I need calm to do this. I close my eyes and seek what is within Rorsyd, ready to plunge deep, when a noise wrenches me back to the world. Rorsyd is yelling.

Banging and crashing comes from the tower.

“Fuck.”

Someone has climbed the stairs, and my undead are gone. It’s a mage, from the staff he carries then a big soldier is there with him, sword drawn. He tosses aside a shield. They’ve seen me. I’ve no darkthing matter, and my sword and average dueling skills will be useless in this fight.

Calm.

I slam my eyes shut and plunge my mind deep into Rorsyd’s flesh. I know the way. I can be ruthless and speedy. I plotted this, did the calculations.

Theoretically, if I remove the dead matter, he should heal properly, replace what is gone with healthy tissue, and get back his shifting.

But only because he is immortal. Anyone else would probably die from this treatment. And the iron spear needs to be removed.

I find the dead flesh, grapple with it, wind all of it into an ethereal bundle. I rip, tear, ignore the pain I send pulsing through Rorsyd.

Do I have it all? I do. I hope. I unstick myself and swim to the surface, spilling my mind into real space in time to see the magesmiling from a few yards away and the soldier holding my wrist, ready to snap an iron manacle onto me, once he opens it. That would kill my powers.

Behind them, on the rail, many more soldiers have assembled.

And I’m clutching a writhing mass of darkmatter, recently harvested from an immortal.

“Hi there.” I grin at them both.

Startled by my cheerfulness, the warrior freezes for a second.

It’s enough. I fashion a storm of thousand sharp flechettes of darkthing matter and fling it at every enemy in sight, shredding them and blowing them off the rail. They fall and spin into the sea, silently, minds already dead, like confetti at a rather gruesome wedding.

“Nice.” Rorsyd is smiling up at me, looking tired but happier.

“I’ve had practice.” I drop onto the cage, open the hatch, and lay it flat. “I’ve just healed you properly, fully.”I hope.“All I have to do now is get that spear out of you.”

I study the thing and where it’s attached at both ends to the cage. At how they’ve welded it there, probably with magik. I expected locks and chains, not welds. Even Anathema cannot eat through metal. I have the pistol? I draw it and aim at one end of the spear, pull the trigger.

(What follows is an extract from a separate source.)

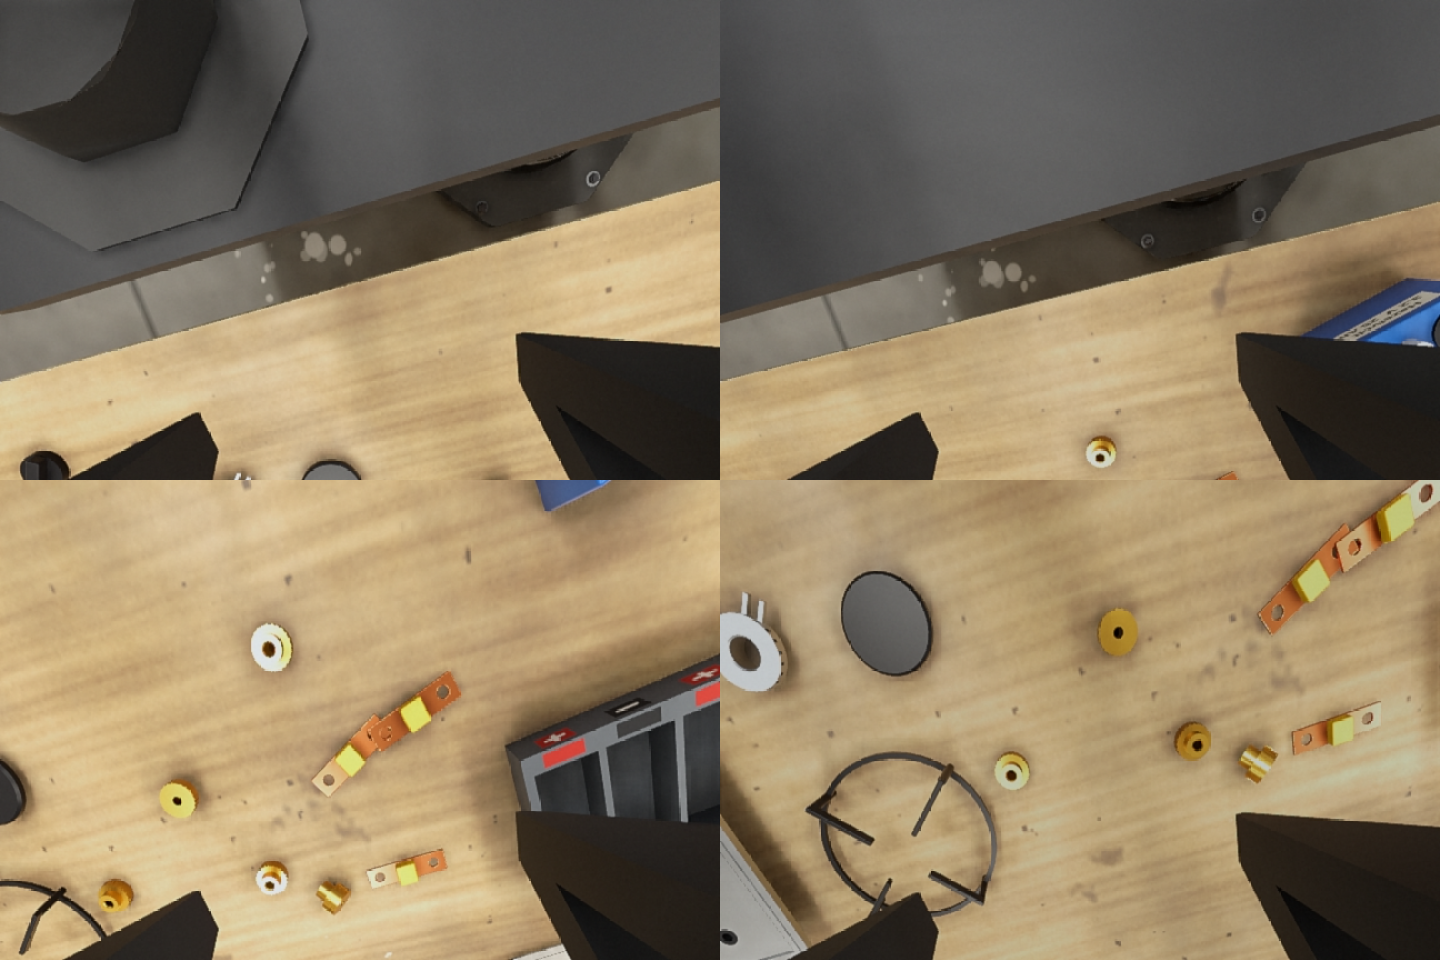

The weld ruptures loose, cracking off the cage as Rorsyd gasps and crumples to one knee. Which twists the spear inside him again. He winces and stays there. The shock of the bullet strike must have traveled along the spear.

I fumble to reload and cannot find the pouch of bullets that I tied to my belt. It’s gone. Of all this items to lose…

Considering the mayhem…I’m lucky I survived, let alone the pouch.

I swallow. We can do this.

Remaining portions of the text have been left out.